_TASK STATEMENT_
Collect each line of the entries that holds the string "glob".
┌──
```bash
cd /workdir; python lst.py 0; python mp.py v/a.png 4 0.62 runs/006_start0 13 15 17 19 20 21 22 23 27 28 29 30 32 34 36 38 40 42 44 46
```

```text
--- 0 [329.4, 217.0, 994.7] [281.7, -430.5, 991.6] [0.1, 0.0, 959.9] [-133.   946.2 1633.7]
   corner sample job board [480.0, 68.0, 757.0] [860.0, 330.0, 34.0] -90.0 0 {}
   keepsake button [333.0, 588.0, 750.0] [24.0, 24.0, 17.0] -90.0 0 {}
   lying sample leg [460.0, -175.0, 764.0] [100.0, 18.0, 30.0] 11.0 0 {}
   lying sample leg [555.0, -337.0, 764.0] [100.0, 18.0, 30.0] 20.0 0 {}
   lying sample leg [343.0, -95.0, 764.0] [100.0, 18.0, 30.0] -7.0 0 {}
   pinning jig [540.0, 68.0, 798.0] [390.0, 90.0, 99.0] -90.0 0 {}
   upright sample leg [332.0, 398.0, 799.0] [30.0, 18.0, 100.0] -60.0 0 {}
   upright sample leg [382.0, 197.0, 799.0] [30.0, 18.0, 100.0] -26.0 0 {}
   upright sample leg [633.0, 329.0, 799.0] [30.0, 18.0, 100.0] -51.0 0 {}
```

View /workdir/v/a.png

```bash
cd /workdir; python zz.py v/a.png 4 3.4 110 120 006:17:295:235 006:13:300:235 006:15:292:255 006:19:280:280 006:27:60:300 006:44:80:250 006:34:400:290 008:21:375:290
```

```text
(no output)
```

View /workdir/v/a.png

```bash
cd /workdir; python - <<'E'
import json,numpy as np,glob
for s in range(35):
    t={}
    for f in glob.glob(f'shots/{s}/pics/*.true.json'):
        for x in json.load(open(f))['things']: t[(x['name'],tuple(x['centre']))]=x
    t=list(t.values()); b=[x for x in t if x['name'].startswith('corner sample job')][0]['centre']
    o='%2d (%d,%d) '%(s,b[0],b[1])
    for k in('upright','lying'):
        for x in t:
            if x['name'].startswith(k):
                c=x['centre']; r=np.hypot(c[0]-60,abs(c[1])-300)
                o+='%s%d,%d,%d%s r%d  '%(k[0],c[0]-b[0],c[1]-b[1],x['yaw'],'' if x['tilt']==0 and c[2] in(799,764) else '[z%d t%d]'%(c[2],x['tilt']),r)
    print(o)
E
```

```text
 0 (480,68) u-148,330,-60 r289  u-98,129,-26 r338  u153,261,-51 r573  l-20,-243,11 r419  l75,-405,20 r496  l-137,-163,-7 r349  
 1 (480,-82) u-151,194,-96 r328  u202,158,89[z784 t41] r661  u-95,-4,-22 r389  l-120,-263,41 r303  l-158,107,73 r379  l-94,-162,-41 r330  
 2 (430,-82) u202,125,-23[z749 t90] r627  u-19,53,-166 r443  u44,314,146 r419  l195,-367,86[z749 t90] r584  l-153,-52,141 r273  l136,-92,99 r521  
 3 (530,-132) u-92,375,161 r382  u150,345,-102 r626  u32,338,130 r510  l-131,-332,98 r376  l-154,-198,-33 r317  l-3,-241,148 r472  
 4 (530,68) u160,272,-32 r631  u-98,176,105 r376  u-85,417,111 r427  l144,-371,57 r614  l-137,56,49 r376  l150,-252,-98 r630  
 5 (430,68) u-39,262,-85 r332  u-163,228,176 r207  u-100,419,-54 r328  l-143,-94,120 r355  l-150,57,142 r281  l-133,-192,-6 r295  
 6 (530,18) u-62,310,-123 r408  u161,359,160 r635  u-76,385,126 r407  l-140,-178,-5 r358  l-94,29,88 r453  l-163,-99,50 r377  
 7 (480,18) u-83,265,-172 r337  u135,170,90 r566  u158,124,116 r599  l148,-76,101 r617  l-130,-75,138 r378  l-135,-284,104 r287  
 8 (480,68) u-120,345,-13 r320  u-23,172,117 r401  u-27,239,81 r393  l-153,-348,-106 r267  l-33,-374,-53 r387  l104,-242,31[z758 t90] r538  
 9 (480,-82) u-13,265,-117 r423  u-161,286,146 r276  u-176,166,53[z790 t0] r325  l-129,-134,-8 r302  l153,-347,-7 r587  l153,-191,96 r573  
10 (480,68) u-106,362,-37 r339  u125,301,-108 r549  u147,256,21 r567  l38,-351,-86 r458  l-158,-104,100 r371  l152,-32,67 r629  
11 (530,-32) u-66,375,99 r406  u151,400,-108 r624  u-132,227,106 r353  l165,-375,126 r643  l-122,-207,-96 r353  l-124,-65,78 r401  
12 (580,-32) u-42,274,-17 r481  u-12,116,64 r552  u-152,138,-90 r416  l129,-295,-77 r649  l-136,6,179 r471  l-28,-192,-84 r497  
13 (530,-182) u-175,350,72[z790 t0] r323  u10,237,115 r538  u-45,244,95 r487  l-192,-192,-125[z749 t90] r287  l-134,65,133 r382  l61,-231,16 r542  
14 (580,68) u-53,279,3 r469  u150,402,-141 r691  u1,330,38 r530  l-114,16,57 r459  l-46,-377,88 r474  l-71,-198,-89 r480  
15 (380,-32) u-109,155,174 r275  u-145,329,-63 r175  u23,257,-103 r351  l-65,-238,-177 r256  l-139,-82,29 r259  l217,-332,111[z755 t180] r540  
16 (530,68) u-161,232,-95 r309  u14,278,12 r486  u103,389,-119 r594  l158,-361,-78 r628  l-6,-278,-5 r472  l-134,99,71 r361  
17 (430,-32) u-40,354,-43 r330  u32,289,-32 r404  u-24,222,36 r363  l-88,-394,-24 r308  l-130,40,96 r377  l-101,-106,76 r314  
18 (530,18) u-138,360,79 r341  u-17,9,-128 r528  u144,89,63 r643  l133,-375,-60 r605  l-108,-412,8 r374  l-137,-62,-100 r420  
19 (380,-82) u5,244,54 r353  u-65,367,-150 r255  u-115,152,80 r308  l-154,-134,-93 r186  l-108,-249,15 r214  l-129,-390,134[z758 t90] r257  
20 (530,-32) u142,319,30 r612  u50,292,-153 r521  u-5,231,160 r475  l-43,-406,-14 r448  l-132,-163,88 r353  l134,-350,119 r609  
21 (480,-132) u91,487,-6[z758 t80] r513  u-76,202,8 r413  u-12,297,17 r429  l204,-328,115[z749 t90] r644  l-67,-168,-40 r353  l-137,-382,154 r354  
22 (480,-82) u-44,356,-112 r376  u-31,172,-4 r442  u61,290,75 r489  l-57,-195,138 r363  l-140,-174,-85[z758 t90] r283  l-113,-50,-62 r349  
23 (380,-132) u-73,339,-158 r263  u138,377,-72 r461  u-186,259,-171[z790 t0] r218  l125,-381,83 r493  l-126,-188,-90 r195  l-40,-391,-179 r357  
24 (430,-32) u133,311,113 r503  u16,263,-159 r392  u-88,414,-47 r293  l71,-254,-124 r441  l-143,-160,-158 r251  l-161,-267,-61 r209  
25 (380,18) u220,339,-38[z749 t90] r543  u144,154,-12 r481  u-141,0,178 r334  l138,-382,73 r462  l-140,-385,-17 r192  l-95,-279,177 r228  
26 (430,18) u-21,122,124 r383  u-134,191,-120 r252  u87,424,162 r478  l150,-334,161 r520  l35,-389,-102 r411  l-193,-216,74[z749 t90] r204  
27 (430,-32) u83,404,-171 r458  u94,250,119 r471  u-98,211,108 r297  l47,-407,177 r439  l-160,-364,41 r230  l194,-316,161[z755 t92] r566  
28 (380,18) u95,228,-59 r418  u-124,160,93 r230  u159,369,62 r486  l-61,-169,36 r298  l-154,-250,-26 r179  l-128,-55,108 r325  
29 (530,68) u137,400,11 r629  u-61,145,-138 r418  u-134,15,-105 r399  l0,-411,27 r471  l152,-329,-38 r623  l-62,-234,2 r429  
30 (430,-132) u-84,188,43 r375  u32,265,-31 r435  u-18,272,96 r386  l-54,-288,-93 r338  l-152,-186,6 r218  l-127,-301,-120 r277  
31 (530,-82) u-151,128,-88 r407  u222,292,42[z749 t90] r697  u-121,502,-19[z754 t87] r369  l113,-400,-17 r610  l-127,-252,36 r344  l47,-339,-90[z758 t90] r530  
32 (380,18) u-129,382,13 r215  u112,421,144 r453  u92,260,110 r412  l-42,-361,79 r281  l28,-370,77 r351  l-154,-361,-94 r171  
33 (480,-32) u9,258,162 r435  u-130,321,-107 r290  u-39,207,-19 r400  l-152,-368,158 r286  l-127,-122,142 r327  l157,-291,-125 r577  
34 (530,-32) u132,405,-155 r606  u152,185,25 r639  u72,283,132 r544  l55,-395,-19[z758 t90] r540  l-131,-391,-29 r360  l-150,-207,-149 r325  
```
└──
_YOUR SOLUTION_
import json,numpy as np,glob
    for f in glob.glob(f'shots/{s}/pics/*.true.json'):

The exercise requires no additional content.